An illusion pulled off right in front of the entire world’s face for decades, which today only the “initiated” believer of the toxin theory can perceive — this secret knowledge makes the believer special, in their own eyes — but does it make them a functional critic of modern American vaccine worship, or merely its mirror image? Is the “polio truther” really a skeptic of the religion of vaccines, or merely a subscriber to an alternate faith? (And was inflaming this “religious reflexivity” the intention of including the toxin theory in Turtles?)
Surely the test of this question is whether the polio truther can acknowledge and answer the flaws of the toxin theory, many of which are available to common sense.
This post summarizes and condenses the flaws previously reviewed in the series. It serves as a mirror of its own, reflecting the list of “unsolved mysteries” in the Turtles polio chapter.
This post is about the toxin theory alone
This post is not a defense of the mainstream (or any other) explanation for polio — but purely an attack on the toxin theory. As such I will consider comments regarding problems with the mainstream explanation to be essentially off-topic. (These problems are already the subject of a different post.)
But first: DDT was used in American suburbs throughout the 1960s
Besides the list, I want to highlight an update made to the discussion of DDT use after 1955 in Pt. 2 of the toxin theory series. I put a bit more effort into researching the topic yesterday, and found that suburban DDT spraying in fact intensified immediately before and during the Salk era of 1955-1959. The full updated section is here.
An excerpt from a 1960 report on Detroit, which raises points that will be referenced in the list below:2
The first known occurrence of Dutch elm disease in Michigan was found in Detroit in the summer of 1950. […]
A number of communities started control programs in 1953 or 1954 and by 1959 at least 35 cities and townships within the three counties ringing the sprawling metropolis of Detroit had had control programs underway over a several-year period (Lovitt, letter).

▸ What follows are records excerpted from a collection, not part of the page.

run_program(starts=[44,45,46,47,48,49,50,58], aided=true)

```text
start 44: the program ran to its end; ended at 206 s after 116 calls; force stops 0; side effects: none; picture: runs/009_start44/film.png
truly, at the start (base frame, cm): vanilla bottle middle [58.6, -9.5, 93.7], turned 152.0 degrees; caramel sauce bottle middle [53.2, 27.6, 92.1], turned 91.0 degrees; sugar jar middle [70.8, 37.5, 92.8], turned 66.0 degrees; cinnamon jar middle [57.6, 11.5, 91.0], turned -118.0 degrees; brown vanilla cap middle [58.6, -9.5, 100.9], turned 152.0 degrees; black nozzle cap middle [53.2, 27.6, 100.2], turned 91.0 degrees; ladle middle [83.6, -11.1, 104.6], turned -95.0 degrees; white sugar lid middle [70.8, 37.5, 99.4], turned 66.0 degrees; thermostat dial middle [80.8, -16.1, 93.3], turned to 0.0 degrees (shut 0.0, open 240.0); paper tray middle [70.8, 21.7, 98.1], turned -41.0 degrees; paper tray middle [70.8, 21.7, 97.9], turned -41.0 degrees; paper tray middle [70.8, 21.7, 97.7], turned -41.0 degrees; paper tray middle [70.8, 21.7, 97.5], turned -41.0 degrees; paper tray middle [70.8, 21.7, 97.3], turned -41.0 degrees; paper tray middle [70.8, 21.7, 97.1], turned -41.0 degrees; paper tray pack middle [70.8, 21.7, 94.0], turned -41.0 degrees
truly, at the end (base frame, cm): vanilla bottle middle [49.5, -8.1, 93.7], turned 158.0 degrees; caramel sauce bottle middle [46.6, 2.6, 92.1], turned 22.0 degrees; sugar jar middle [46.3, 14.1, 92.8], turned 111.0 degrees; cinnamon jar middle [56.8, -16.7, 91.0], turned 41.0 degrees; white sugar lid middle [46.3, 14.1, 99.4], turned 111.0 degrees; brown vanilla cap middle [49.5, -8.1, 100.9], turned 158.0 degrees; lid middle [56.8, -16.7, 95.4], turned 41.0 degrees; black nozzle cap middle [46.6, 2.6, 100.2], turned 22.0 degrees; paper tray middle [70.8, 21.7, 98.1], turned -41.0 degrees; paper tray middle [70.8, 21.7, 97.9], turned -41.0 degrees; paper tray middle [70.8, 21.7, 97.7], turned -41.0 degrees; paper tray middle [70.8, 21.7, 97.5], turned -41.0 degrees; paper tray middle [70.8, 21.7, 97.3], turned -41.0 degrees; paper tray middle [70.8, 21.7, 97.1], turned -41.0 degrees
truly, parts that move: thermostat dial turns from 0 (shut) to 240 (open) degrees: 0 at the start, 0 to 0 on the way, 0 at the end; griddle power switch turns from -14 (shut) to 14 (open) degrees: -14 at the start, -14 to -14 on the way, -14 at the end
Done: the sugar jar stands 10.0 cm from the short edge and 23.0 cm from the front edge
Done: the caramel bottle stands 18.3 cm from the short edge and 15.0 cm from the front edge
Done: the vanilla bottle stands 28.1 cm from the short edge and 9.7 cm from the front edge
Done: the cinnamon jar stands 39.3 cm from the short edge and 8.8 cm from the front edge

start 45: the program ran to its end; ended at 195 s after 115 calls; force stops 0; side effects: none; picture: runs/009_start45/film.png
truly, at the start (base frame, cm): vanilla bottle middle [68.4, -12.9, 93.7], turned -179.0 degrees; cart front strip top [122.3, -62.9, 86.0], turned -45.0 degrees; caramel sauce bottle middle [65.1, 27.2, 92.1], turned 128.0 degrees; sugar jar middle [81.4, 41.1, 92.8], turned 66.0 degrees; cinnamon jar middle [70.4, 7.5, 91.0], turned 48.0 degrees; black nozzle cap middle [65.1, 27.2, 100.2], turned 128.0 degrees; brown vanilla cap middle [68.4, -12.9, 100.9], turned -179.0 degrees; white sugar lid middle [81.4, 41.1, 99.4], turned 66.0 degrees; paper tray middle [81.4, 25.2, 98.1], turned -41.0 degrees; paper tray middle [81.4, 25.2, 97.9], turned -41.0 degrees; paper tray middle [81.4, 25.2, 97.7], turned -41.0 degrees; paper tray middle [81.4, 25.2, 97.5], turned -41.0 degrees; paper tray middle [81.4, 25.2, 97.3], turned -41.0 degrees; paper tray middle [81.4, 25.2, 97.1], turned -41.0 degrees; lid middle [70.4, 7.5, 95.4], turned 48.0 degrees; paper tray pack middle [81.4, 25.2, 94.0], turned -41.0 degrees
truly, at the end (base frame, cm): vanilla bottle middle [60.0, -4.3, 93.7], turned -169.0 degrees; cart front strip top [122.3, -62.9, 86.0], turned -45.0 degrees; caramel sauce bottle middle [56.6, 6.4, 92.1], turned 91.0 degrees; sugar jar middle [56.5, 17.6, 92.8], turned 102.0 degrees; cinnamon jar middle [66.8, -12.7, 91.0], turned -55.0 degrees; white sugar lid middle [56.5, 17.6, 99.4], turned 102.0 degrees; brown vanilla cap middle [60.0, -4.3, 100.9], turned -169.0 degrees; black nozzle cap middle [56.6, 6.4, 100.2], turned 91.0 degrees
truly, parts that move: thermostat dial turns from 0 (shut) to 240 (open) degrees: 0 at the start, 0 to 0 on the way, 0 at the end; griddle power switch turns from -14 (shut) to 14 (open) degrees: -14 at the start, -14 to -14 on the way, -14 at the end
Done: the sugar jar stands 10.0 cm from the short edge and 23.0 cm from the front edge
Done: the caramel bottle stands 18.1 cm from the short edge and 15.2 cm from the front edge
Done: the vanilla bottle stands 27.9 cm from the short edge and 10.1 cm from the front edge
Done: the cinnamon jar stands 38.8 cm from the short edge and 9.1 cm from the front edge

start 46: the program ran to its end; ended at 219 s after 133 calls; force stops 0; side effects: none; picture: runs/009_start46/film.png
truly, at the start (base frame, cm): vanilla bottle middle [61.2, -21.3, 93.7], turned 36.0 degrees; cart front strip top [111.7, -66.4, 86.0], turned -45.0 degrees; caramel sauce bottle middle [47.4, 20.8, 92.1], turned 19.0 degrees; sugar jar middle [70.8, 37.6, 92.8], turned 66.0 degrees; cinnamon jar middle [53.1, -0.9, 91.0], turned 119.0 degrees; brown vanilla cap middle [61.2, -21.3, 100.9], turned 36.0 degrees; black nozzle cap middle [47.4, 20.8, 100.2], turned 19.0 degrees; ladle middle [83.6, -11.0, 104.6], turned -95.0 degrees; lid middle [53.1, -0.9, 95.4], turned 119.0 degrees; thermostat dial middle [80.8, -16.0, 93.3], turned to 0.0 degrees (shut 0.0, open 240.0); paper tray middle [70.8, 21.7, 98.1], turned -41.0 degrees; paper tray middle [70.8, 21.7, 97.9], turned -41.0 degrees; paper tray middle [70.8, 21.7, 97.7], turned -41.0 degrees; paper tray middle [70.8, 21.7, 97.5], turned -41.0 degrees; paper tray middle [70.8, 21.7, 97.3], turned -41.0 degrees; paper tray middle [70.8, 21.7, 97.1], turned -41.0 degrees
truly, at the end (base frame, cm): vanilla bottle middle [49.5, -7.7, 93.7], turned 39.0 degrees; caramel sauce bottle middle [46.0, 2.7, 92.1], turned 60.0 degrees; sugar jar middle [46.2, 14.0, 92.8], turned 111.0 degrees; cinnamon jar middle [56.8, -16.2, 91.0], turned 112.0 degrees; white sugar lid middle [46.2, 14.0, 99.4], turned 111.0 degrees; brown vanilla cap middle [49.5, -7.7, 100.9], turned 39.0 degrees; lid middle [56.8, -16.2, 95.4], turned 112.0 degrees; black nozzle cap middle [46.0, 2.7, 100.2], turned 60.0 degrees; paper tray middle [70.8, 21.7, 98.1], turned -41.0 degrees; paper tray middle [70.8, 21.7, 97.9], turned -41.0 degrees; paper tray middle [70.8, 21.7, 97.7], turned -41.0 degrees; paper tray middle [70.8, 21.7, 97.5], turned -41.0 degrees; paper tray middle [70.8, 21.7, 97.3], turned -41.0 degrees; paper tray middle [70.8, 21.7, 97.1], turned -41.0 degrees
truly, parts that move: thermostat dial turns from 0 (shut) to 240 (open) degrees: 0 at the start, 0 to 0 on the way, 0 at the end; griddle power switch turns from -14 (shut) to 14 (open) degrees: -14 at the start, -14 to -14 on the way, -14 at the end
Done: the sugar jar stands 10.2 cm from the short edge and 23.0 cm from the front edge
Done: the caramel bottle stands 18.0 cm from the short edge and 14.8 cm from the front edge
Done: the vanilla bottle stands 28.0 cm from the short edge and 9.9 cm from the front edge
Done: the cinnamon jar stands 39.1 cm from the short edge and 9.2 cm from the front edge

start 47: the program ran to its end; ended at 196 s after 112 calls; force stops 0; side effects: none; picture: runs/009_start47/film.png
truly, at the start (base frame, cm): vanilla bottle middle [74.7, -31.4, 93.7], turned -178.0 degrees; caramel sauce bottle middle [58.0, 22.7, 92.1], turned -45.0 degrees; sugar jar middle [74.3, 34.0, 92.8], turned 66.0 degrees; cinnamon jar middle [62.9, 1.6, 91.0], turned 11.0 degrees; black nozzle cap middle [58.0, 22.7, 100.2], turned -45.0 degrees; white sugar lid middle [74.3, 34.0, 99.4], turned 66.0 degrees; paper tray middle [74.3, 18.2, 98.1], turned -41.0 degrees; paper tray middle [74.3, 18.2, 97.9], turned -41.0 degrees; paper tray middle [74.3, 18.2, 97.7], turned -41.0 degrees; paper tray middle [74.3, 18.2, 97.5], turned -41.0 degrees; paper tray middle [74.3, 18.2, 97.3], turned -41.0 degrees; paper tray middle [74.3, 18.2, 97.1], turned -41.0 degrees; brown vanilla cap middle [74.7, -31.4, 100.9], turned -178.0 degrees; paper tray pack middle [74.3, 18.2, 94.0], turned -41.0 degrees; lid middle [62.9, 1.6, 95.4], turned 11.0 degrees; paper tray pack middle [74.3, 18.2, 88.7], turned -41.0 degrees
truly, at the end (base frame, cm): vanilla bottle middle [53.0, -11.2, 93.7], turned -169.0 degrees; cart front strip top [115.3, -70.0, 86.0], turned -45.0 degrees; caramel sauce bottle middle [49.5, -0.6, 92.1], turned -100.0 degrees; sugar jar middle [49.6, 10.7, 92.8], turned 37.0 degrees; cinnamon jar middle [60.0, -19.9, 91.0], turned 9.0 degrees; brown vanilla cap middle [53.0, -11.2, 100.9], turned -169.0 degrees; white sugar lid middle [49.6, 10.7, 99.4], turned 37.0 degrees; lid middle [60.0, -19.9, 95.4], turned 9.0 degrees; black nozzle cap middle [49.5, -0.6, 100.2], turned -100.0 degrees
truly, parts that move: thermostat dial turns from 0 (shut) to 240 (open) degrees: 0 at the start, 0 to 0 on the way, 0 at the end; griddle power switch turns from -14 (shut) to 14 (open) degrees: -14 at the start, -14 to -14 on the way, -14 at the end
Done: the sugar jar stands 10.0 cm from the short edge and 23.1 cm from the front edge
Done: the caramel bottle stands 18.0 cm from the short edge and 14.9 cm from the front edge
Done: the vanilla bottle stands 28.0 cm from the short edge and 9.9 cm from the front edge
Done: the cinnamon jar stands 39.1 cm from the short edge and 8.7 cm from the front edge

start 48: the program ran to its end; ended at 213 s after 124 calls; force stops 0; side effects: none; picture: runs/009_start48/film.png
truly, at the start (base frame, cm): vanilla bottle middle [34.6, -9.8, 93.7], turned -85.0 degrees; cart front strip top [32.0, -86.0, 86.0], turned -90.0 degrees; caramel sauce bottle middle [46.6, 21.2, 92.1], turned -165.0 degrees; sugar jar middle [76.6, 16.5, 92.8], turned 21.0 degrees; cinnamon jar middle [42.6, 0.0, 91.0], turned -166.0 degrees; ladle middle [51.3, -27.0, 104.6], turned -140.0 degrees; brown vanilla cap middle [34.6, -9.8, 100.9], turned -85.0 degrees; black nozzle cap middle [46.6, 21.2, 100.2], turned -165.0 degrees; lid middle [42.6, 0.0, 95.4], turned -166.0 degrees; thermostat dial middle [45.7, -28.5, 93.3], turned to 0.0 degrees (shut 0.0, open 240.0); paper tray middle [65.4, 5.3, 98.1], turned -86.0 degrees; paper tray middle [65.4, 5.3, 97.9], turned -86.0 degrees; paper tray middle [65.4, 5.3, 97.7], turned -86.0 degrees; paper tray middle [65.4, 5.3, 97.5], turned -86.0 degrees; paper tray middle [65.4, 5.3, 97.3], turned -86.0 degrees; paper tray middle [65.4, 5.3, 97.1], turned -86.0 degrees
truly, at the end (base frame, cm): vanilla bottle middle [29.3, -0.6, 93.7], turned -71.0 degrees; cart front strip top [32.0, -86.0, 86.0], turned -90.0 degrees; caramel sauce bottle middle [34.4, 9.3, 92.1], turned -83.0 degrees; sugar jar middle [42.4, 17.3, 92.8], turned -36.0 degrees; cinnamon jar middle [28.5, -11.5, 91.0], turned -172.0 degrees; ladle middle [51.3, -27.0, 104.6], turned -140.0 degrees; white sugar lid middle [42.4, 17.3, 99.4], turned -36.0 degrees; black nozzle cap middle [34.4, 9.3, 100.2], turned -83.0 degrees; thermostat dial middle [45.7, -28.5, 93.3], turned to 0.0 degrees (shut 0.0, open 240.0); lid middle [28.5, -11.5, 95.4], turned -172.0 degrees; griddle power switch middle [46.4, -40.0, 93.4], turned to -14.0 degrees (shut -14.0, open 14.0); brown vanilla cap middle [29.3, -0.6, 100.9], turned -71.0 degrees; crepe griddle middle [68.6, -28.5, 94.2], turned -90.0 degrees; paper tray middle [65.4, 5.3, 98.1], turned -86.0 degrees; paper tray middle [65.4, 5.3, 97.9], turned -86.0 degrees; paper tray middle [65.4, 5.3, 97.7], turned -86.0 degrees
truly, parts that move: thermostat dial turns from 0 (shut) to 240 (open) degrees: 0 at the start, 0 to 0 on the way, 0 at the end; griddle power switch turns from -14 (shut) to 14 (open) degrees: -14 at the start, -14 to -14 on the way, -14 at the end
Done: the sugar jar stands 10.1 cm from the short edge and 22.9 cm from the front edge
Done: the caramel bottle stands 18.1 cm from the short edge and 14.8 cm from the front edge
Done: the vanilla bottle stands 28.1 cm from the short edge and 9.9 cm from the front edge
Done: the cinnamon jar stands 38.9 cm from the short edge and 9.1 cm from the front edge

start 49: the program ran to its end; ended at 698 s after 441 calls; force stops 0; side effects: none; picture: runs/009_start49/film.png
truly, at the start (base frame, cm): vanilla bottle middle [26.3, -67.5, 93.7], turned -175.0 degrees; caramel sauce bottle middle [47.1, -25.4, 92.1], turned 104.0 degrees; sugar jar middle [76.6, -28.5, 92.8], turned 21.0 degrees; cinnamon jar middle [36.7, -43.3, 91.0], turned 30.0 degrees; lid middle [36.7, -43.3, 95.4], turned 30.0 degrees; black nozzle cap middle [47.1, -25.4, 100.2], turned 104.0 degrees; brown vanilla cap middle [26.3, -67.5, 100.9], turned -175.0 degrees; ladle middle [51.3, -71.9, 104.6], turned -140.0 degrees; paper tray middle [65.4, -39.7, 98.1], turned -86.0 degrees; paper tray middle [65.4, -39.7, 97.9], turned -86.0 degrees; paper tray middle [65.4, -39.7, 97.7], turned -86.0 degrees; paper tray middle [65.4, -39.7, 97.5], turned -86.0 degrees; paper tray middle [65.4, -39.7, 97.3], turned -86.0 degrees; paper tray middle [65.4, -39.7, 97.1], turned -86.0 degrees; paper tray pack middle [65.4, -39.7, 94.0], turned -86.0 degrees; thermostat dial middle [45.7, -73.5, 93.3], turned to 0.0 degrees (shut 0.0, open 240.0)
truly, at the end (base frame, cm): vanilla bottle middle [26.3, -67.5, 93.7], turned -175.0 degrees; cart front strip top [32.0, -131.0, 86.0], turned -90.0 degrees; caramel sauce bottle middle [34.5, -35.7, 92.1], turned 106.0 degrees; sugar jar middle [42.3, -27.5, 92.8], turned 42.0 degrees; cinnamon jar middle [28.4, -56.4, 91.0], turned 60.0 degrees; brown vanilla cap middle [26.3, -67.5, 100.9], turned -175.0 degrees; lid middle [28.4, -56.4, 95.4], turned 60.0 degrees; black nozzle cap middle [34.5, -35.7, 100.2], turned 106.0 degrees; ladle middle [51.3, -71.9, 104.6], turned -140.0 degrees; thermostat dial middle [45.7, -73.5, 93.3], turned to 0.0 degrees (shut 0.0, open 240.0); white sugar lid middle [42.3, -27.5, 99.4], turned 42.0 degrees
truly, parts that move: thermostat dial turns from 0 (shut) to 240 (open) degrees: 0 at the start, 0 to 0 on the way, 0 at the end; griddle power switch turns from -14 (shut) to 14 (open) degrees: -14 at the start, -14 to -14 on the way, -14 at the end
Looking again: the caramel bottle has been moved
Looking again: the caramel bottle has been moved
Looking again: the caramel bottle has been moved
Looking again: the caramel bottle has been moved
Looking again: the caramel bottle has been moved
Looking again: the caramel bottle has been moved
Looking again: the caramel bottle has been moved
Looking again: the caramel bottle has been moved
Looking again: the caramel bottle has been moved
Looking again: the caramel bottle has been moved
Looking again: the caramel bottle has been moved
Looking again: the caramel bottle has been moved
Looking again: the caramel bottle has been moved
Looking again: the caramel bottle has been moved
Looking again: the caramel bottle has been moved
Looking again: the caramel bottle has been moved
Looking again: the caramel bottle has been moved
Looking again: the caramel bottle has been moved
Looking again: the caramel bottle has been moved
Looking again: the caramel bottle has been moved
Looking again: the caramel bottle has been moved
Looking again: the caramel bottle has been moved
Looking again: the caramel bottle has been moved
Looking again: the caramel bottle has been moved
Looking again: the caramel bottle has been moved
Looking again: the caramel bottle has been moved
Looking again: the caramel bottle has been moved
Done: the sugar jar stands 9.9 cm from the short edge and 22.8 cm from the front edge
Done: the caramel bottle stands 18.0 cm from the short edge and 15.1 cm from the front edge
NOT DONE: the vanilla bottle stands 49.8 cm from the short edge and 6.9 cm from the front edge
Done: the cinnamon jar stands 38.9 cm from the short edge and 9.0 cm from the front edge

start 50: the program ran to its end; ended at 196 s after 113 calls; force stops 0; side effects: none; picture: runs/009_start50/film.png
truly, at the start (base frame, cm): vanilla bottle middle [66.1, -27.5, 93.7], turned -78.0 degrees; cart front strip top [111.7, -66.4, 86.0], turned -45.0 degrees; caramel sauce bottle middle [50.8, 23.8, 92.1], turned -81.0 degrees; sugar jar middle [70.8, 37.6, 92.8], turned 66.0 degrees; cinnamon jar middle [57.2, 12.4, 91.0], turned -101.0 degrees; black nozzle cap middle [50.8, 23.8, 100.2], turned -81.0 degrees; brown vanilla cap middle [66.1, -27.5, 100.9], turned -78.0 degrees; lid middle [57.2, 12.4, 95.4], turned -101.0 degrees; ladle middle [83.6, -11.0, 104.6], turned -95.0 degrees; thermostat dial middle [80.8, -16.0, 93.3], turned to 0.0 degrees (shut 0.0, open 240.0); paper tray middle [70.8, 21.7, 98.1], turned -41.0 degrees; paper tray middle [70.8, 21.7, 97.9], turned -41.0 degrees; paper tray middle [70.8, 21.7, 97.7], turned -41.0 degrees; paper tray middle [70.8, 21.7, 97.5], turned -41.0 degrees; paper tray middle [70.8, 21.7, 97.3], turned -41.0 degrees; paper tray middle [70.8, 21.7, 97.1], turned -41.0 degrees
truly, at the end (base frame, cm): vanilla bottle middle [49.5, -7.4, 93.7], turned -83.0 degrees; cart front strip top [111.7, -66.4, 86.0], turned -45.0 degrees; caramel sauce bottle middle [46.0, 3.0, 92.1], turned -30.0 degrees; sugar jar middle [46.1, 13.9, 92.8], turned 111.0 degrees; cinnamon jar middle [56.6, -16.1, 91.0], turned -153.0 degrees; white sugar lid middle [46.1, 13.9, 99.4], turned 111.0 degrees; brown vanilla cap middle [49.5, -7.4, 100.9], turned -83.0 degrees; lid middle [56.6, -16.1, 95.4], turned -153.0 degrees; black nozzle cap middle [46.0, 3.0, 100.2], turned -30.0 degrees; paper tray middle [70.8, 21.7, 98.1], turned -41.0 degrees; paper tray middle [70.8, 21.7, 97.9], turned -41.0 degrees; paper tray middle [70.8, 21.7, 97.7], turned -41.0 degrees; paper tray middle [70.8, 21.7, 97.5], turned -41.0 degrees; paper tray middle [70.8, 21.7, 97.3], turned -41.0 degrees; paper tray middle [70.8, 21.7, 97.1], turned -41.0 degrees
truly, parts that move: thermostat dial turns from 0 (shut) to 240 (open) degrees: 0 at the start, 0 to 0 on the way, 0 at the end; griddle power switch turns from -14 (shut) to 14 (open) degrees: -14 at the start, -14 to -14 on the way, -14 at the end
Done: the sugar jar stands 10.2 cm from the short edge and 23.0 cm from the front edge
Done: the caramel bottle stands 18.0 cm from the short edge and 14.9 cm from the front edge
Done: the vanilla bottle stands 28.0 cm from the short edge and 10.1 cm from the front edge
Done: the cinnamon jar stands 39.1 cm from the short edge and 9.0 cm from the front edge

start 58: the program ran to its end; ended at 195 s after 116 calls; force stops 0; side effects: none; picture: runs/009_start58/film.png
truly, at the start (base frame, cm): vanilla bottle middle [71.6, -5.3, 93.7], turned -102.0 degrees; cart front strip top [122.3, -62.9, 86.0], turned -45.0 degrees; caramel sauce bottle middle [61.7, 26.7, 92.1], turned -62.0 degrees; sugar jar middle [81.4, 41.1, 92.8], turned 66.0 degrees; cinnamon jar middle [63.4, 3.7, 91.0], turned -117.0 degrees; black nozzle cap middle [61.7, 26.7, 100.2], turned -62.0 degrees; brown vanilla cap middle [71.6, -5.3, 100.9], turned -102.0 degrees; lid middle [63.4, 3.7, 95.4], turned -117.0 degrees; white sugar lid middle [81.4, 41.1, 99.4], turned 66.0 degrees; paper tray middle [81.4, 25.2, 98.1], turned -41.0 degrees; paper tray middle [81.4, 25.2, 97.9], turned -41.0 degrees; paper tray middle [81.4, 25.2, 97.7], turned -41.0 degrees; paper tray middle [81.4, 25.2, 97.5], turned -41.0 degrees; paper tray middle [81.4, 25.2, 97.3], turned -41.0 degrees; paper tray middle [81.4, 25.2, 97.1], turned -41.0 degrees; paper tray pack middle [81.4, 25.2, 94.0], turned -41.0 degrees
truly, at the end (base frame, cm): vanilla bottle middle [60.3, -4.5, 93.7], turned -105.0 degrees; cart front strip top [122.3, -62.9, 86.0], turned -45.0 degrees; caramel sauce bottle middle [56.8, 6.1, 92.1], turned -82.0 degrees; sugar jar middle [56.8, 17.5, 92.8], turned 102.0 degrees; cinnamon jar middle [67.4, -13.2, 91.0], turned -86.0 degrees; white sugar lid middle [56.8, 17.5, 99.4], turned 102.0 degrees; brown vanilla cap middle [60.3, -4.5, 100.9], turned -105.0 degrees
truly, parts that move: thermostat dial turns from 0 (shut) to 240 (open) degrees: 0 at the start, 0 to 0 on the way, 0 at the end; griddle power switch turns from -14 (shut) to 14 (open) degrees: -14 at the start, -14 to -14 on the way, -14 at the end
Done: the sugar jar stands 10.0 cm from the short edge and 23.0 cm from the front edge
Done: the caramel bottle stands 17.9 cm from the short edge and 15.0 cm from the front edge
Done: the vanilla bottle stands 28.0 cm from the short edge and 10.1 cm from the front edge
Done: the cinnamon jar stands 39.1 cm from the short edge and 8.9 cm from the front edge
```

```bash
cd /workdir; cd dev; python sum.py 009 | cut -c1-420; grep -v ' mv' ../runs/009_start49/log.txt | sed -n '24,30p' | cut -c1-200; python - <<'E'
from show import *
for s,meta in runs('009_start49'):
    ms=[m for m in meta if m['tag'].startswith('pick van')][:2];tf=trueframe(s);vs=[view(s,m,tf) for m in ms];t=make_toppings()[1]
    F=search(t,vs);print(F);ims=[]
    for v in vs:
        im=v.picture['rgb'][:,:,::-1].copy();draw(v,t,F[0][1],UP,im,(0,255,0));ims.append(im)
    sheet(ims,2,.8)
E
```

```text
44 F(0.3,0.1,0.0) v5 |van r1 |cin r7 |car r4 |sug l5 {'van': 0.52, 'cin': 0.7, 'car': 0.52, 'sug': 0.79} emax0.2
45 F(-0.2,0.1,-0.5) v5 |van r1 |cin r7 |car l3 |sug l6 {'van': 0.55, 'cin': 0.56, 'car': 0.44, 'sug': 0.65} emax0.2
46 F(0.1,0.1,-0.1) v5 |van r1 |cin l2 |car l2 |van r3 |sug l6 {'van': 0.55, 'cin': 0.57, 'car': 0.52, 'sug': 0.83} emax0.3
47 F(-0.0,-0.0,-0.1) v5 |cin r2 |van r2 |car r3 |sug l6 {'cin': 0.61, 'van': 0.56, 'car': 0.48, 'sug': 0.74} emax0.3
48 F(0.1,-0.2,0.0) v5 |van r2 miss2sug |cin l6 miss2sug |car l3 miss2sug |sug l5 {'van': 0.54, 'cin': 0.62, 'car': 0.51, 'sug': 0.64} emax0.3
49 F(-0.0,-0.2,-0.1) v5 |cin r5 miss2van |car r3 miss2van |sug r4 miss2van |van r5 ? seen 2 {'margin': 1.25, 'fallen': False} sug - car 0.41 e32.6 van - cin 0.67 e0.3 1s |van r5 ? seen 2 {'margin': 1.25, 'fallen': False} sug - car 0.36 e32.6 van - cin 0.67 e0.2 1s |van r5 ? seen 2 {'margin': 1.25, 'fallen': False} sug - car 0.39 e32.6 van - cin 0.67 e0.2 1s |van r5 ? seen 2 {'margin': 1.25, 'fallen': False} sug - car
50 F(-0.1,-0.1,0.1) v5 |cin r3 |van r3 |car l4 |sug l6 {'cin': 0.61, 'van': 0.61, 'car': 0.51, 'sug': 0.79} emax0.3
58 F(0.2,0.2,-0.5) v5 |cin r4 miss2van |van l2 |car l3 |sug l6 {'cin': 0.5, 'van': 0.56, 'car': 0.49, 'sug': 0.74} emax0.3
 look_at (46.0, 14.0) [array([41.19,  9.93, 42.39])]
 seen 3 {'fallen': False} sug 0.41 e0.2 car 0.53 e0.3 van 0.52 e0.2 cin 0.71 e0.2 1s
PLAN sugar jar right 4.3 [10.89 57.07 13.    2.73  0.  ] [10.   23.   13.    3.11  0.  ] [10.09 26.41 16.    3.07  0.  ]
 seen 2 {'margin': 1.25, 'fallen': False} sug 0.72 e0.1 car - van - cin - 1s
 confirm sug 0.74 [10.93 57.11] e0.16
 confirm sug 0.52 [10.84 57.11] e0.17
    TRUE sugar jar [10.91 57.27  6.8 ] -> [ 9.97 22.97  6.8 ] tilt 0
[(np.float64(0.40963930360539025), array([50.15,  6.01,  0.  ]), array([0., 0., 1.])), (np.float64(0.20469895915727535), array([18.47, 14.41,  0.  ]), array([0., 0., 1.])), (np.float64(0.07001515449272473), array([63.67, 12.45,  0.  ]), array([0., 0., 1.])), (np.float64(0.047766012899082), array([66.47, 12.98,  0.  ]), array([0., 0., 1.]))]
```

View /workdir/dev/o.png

Steps in the control program consisted of […] a spraying program with DDT to kill, control, or prevent the spread of the bark-beetle vectors of the disease. Most communities followed State and Federal recommendations (see Michigan State University Extension Folder, F-195, and U.S. Department of Agriculture Belletin No. 193) in the matter of formulations, dosages and methods of application […] In the earlier years of the programs both foliar and dormant sprays were used, with two or sometimes three applications annually, but the tendency in recent years has been to reduce the applications to one dormant treatment per year, either in the fall after leaf drop or in the early spring before the elm buds open. Hydraulic sprayers were used mainly at first, but there was a gradual conversion to mist blowers over the years […]
And an excerpt from a report on Sheboygan, WI:3
Naively, Dutch elm disease was not considered a serious threat, even as an aggressive program of spraying began in 1957. DDT was the pesticide of choice, recommended by the State of Wisconsin Agriculture Department and the DNR. Sprayed by plane and truck in Sheboygan, the city of Sheboygan Falls used helicopters. Spraying slowed the progression of the disease but certainly did not stop it. […]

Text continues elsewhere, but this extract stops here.